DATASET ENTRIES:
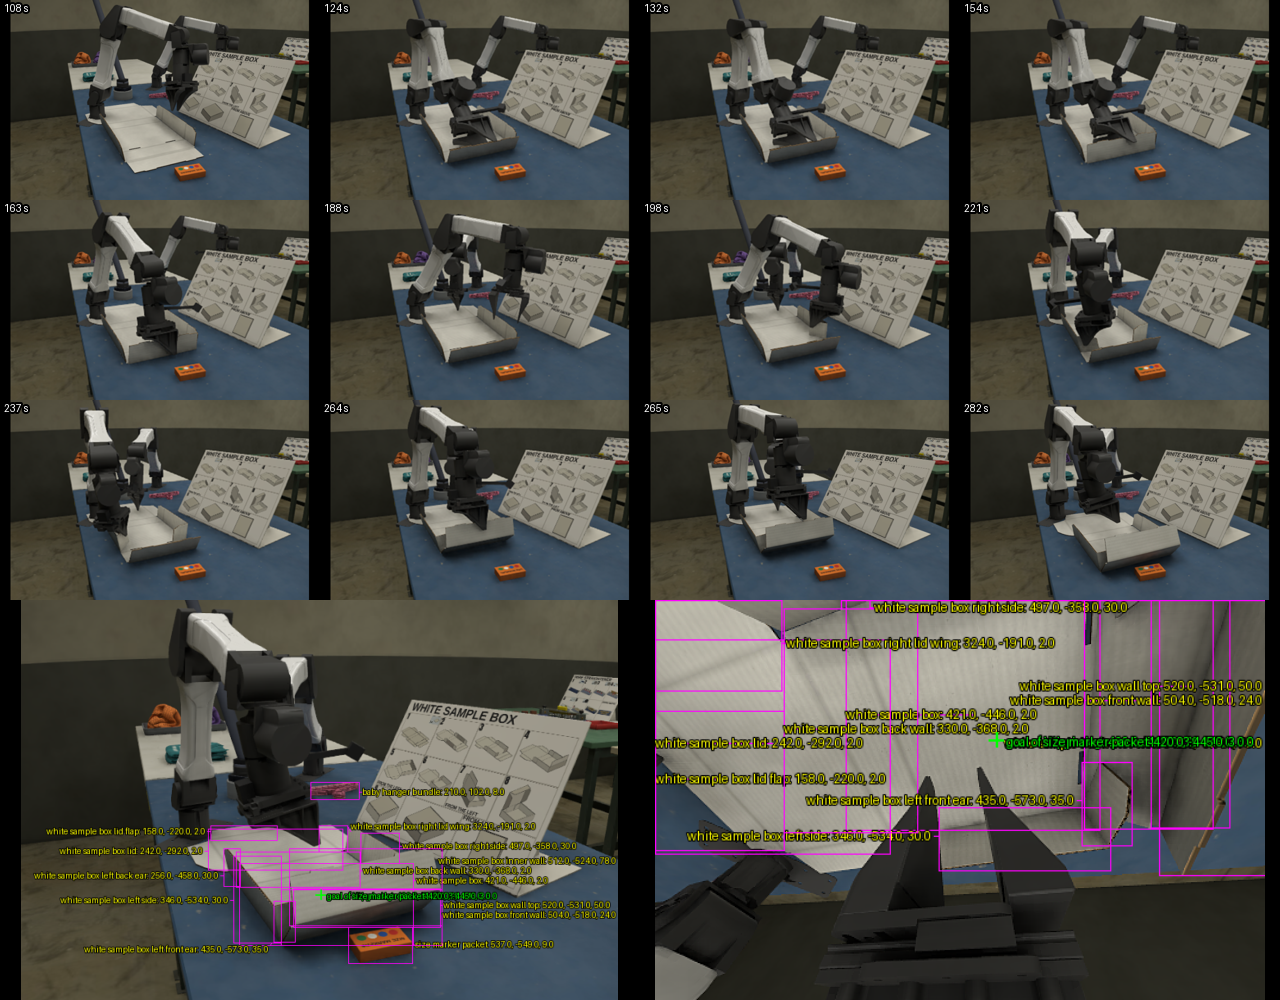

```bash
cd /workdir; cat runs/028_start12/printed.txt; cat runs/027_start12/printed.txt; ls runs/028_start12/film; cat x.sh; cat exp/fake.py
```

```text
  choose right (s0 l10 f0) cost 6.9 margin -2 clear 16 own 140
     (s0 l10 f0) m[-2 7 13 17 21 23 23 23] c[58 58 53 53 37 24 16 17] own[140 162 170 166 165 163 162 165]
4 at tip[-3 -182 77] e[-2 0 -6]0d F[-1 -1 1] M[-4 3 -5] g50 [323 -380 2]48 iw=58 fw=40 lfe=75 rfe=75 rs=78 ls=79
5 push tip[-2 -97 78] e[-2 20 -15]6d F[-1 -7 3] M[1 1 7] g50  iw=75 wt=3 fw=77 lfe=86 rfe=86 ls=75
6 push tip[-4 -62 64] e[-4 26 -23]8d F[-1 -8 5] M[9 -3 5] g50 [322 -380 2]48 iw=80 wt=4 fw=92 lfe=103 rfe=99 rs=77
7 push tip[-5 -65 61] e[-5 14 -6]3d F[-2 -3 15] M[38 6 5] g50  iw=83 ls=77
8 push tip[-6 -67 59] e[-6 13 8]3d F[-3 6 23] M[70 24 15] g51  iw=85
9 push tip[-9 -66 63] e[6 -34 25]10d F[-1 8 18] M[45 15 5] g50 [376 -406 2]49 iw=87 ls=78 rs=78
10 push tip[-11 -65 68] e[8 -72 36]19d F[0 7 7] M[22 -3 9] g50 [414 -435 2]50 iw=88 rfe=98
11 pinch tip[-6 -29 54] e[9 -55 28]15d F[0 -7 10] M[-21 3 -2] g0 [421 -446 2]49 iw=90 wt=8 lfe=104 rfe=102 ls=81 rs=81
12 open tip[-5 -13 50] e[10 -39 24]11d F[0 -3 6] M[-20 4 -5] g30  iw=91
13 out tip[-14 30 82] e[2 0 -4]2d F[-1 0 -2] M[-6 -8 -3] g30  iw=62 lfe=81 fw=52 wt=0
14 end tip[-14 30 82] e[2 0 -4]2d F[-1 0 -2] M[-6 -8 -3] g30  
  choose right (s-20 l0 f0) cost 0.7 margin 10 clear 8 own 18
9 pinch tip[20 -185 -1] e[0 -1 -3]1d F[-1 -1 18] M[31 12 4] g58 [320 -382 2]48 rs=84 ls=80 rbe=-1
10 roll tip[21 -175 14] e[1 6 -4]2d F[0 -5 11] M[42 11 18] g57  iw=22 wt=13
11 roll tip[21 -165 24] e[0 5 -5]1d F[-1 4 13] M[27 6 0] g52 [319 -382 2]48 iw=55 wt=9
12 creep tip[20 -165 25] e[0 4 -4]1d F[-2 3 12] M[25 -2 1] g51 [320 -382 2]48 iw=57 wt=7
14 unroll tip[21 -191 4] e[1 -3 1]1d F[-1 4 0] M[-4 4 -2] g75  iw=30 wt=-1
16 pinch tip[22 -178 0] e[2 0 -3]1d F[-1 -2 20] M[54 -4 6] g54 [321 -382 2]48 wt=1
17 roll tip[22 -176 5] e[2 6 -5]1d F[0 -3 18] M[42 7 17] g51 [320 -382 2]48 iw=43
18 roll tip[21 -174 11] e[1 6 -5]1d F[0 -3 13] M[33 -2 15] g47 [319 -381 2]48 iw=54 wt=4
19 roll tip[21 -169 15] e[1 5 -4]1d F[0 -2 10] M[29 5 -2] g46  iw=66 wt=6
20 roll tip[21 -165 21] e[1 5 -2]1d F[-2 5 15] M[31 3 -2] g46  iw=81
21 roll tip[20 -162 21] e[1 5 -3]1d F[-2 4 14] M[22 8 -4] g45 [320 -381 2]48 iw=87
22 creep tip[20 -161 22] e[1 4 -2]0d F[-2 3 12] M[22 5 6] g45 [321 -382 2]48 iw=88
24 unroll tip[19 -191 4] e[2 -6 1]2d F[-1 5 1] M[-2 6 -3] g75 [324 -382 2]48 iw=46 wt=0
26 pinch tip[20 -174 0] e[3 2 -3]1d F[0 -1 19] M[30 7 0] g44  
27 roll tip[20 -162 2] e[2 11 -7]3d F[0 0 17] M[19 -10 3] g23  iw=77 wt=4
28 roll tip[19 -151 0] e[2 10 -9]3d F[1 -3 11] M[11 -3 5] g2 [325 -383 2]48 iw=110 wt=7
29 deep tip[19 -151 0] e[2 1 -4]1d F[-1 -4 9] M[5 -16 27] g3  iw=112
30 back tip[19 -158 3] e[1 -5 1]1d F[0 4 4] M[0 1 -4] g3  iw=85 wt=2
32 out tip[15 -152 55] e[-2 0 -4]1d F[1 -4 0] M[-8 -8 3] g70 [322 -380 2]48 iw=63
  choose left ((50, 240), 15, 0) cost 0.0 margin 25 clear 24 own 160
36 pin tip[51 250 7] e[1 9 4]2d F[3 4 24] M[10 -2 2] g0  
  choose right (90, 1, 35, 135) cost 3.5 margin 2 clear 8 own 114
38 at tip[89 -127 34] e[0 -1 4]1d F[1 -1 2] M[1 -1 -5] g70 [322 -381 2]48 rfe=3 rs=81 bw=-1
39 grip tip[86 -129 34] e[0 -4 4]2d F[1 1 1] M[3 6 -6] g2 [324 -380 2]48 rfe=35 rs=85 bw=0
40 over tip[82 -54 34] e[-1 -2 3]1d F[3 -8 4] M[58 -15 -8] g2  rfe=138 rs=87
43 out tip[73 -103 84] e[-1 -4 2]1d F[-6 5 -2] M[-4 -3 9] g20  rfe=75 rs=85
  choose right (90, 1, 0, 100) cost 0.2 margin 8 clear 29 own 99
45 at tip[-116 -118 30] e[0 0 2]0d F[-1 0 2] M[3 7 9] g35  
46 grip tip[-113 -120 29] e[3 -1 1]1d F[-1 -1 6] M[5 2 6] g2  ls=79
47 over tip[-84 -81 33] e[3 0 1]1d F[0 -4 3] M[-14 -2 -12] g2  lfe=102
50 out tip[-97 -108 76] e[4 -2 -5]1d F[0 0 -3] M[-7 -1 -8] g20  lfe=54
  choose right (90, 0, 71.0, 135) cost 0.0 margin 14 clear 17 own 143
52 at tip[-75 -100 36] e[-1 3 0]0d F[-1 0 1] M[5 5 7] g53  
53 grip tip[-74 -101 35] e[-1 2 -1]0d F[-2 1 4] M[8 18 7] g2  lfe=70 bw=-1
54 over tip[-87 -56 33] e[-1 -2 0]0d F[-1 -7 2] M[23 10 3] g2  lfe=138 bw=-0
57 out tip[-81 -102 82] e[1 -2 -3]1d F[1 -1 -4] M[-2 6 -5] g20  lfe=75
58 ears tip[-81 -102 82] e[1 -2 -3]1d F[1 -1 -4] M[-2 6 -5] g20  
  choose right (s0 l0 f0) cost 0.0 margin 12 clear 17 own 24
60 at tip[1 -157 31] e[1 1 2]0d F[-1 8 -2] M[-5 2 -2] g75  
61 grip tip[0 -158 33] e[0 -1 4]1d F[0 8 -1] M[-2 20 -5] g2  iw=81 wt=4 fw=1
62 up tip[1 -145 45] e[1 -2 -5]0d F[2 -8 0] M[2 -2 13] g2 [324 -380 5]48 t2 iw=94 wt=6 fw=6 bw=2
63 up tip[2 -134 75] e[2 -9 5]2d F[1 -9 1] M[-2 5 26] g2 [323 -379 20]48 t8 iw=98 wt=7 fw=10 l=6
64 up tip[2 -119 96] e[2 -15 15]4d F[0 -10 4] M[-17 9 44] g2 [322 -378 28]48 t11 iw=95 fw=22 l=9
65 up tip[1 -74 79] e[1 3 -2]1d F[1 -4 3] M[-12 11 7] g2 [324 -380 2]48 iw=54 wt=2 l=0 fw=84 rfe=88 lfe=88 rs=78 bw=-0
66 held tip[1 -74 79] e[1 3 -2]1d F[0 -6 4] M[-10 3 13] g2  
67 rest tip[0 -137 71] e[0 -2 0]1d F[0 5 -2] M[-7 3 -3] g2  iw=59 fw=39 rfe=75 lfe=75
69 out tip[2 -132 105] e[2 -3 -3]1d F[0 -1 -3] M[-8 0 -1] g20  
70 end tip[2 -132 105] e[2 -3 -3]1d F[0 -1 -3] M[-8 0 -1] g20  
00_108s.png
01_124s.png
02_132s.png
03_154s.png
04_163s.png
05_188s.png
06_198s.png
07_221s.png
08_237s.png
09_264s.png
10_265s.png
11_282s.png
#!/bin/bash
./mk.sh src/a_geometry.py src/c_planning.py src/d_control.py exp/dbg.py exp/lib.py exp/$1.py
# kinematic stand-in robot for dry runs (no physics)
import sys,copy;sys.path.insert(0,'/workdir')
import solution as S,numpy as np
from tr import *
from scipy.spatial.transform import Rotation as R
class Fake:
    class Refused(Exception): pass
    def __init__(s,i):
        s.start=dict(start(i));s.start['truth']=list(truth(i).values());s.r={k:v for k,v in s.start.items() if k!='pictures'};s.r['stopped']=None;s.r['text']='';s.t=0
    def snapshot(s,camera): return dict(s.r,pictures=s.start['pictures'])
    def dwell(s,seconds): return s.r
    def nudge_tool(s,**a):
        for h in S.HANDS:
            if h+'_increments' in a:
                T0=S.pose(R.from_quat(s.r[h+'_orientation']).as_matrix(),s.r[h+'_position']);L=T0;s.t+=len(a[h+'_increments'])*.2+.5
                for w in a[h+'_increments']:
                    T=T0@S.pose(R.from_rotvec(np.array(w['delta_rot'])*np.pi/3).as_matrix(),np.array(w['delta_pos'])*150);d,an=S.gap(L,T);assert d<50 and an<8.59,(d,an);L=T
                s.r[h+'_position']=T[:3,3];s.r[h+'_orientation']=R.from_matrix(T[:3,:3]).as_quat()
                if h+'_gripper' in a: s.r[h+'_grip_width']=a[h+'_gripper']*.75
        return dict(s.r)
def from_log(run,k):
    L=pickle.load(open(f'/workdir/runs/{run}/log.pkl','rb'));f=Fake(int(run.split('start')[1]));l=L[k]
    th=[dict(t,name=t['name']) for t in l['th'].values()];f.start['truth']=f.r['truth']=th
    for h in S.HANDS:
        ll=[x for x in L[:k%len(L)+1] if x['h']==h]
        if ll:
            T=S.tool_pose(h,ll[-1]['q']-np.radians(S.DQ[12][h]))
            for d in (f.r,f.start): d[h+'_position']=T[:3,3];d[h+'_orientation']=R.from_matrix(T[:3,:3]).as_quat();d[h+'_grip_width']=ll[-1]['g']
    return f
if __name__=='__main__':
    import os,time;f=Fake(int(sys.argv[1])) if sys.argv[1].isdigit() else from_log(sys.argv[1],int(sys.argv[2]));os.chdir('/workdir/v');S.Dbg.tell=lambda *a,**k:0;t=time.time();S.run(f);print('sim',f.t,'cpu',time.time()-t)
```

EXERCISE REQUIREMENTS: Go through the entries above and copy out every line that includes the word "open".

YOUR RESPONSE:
12 open tip[-5 -13 50] e[10 -39 24]11d F[0 -3 6] M[-20 4 -5] g30  iw=91
    L=pickle.load(open(f'/workdir/runs/{run}/log.pkl','rb'));f=Fake(int(run.split('start')[1]));l=L[k]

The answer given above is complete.